The president’s joke that fell flat

This week the president told a joke that fell flat. Someone, he deadpanned on live TV, had stolen his iPad. Could they return it? Such is the state of the nation – and the fact that he was in the Cape – that some people actually thought some light-fingered charlatan might have filched the national tablet.

But it had just been waylaid. It was all just a joke. The problem was no one wanted to get it. If we learnt anything it’s perhaps that our fellow South African might be a dab hand at the sincere family meeting, he can’t tell a joke. In fairness, maybe it was the timing, he cracked his witty at a time when things we were told were true were all turning out to be absolute jokes.

Where do you start? Piet Rampedi’s ‘decuplets’ which he confessed to his colleagues this week that he never checked because the story seemed too good to be true – and ultimately was? Or could it be the diamond rush in KZN that turned out to be handfuls of quartz? 

As much as there were more than enough moms across the nation thinking WTF to themselves, it would have been as easy to find a couple of gnarly old diggers staring into their Klippies and coke in a Griqualand West pub who could have told you those stones outside Ladysmith were rubbish for less than the price of another round. They might even have bent your ear with a tale or two about other scams beloved of IDB merchants, of which salting claims with lovely ‘goons’ would be the least of it.

The final joke in a trifecta of taking the nation for a push would have to be the Teletubby-in-Thief who now wants to stage super spreader events to force government to licence vaccines from Russia and China – neither of whom have apparently even submitted their vaccines for regulatory approval. 

This is the same person who wanted to close schools only a couple of days ago to stop the current COVID 19 infection rate. Now he wants his ‘ground forces’ to embark on a campaign of civil disobedience against the latest lockdown regulations. We all know why he’s doing it; there are local elections coming up and all his party has managed to do in the last 18 months is rough up shop mannequins and declare war on shampoo.

When you strip it all down to the basics: the national iPad went missing but was found.
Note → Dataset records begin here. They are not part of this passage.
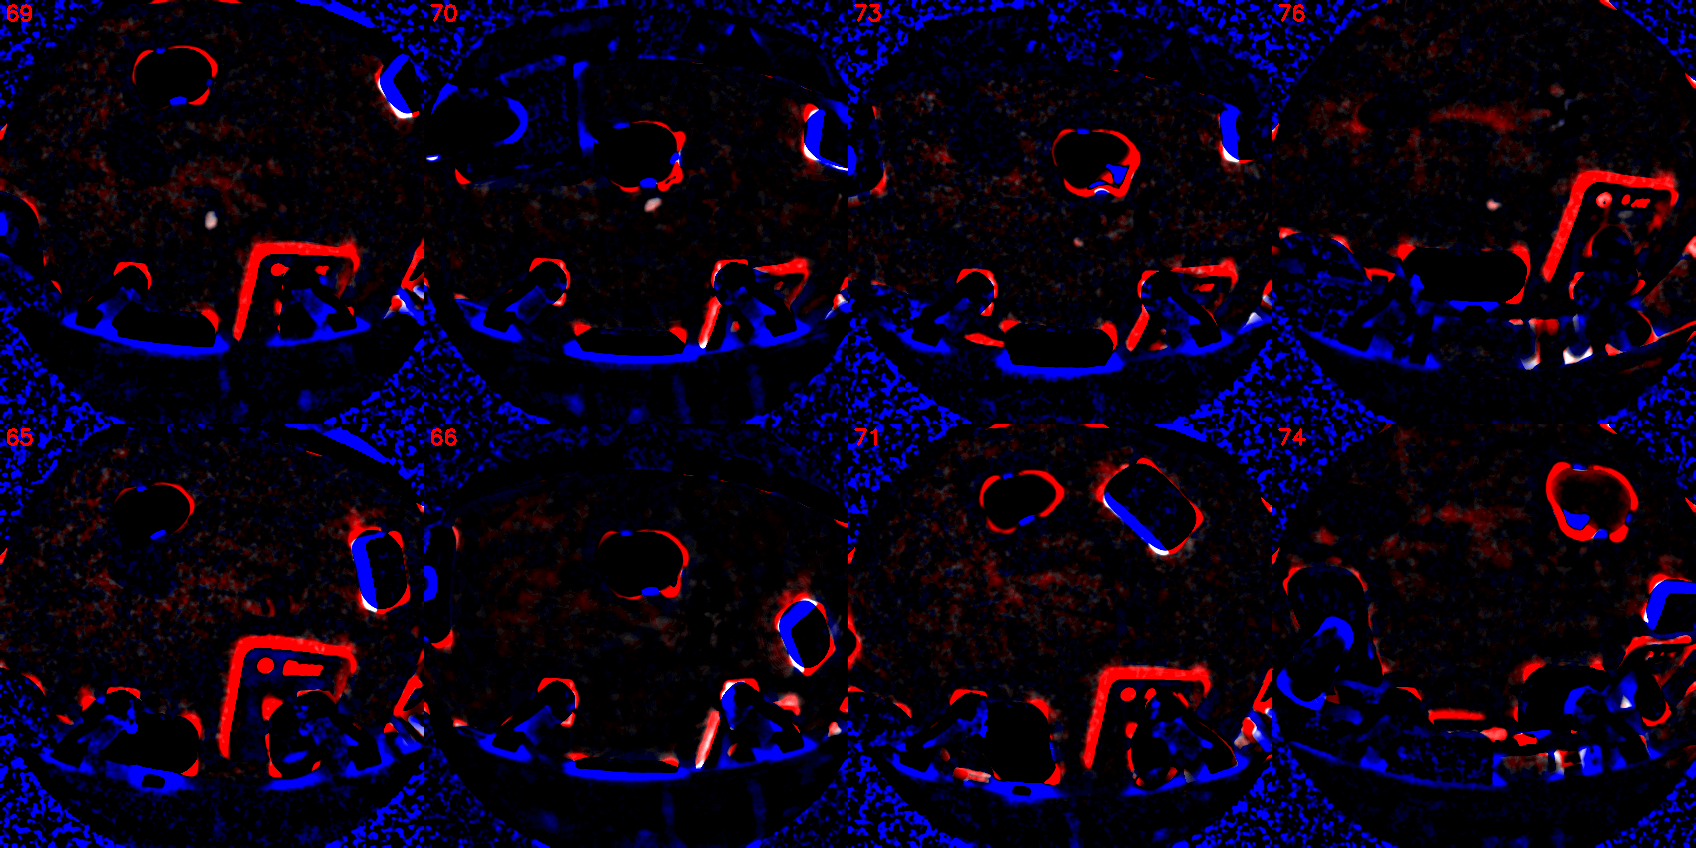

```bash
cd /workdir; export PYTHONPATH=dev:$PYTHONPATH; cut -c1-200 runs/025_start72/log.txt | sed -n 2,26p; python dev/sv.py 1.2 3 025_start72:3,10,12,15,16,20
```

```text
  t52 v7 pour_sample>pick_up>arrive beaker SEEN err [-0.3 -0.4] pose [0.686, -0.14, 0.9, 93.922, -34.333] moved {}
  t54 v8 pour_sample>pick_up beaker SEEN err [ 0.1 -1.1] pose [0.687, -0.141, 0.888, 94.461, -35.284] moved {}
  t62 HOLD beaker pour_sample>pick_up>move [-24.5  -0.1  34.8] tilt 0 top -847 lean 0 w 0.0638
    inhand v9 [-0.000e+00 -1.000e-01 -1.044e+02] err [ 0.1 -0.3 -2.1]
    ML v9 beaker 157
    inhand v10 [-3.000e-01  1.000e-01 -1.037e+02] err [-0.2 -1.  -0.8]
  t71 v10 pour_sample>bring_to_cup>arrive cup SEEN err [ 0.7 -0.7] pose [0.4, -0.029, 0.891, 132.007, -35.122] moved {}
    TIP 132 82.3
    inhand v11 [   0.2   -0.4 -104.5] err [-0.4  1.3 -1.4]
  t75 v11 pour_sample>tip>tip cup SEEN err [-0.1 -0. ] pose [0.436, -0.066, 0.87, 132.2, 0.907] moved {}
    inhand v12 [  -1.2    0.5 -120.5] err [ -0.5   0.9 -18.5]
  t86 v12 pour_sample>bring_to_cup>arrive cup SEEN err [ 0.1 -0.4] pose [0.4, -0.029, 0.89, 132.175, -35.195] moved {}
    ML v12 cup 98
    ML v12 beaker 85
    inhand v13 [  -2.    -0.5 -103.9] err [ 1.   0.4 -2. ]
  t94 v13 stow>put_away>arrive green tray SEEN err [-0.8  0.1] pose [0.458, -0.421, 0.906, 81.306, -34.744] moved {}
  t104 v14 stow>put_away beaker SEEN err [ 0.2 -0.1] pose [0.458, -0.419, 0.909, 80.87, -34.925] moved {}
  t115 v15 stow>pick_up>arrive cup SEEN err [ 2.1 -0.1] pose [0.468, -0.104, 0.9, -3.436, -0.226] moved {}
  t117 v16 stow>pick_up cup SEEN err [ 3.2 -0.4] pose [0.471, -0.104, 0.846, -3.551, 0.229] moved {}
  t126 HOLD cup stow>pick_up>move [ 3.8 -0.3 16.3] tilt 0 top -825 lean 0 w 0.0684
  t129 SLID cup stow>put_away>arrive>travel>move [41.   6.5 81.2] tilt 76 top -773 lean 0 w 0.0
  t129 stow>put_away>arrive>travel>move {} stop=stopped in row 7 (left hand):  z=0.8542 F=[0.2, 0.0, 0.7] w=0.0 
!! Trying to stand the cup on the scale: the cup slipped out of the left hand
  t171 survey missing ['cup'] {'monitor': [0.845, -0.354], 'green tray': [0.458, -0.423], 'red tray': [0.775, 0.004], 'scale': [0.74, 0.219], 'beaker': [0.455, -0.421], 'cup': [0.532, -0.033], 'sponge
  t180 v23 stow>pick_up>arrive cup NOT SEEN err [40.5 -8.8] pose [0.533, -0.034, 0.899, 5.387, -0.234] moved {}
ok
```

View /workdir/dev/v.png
You can’t say the same for the grannies’ stokvel savings deposited at VBS – as EFF President Floyd Shivambu’s brother has already admitted. As for the diamonds and the decuplets, well they never even existed, which the national Department of Health officially announced this week. But until we stop pandering to the clowns, the joke’s going to be on us every time. 

It’s time to focus on what really matters: the third wave of COVID 19; keep your distance, wear your mask and sanitise because this really isn’t a joke.